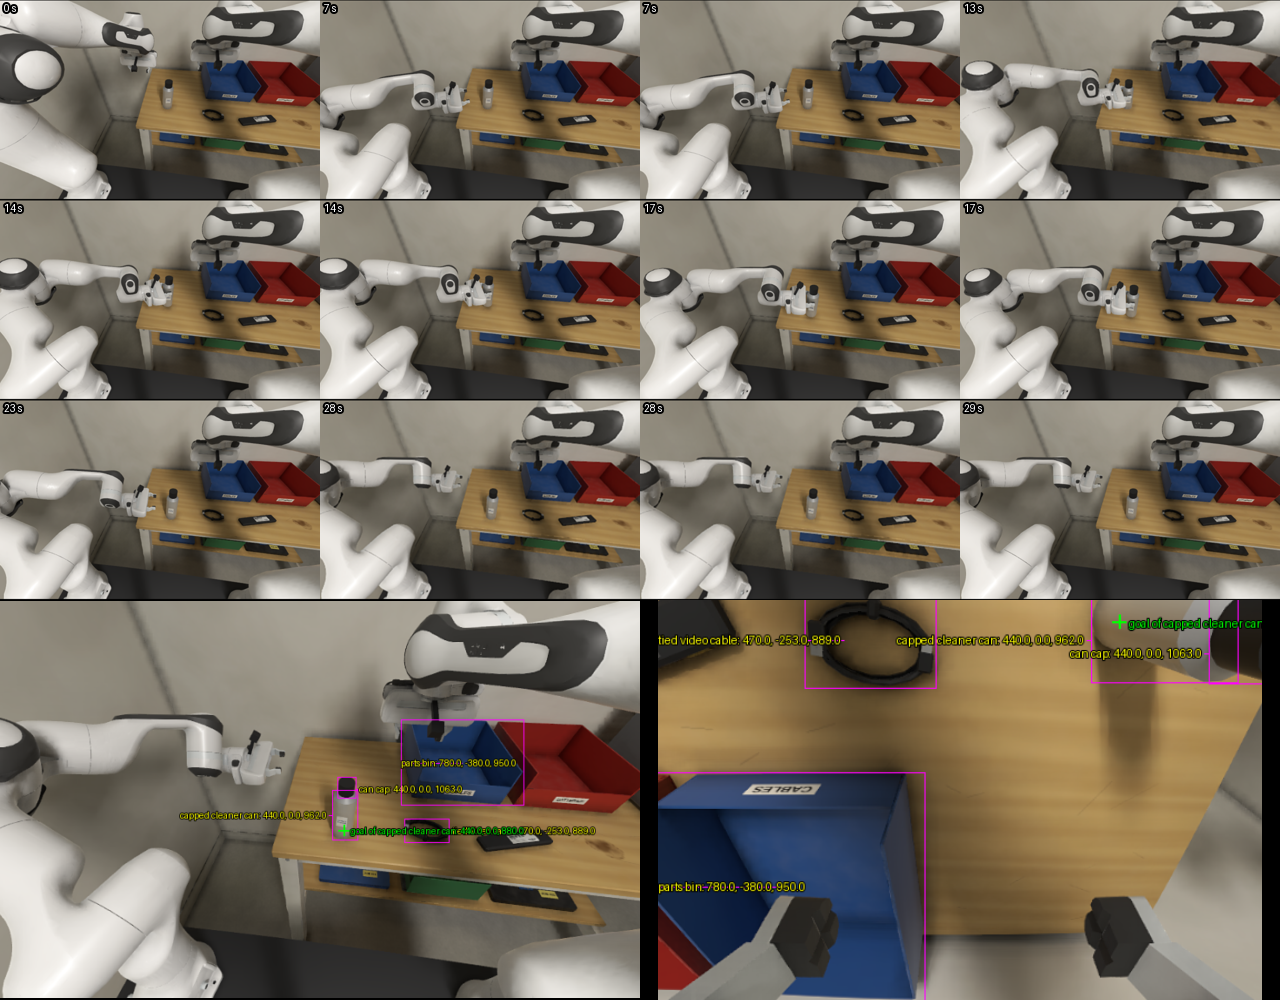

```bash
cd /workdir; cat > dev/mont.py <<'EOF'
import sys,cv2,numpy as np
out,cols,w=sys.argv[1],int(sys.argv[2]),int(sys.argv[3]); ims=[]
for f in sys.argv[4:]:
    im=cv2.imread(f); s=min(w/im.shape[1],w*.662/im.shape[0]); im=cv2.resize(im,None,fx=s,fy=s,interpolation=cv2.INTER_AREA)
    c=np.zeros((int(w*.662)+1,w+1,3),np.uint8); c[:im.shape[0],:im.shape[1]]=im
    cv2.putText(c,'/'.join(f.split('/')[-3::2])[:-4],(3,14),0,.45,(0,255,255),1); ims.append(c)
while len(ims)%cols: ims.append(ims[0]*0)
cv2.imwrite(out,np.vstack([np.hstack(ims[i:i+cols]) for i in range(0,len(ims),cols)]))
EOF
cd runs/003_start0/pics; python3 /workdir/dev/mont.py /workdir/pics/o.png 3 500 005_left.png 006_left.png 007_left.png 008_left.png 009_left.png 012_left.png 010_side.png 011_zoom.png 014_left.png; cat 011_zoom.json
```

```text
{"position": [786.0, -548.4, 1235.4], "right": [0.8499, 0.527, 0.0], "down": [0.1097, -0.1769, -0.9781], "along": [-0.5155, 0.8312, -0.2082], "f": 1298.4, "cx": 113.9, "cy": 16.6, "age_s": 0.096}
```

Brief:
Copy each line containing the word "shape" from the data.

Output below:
    im=cv2.imread(f); s=min(w/im.shape[1],w*.662/im.shape[0]); im=cv2.resize(im,None,fx=s,fy=s,interpolation=cv2.INTER_AREA)
    c=np.zeros((int(w*.662)+1,w+1,3),np.uint8); c[:im.shape[0],:im.shape[1]]=im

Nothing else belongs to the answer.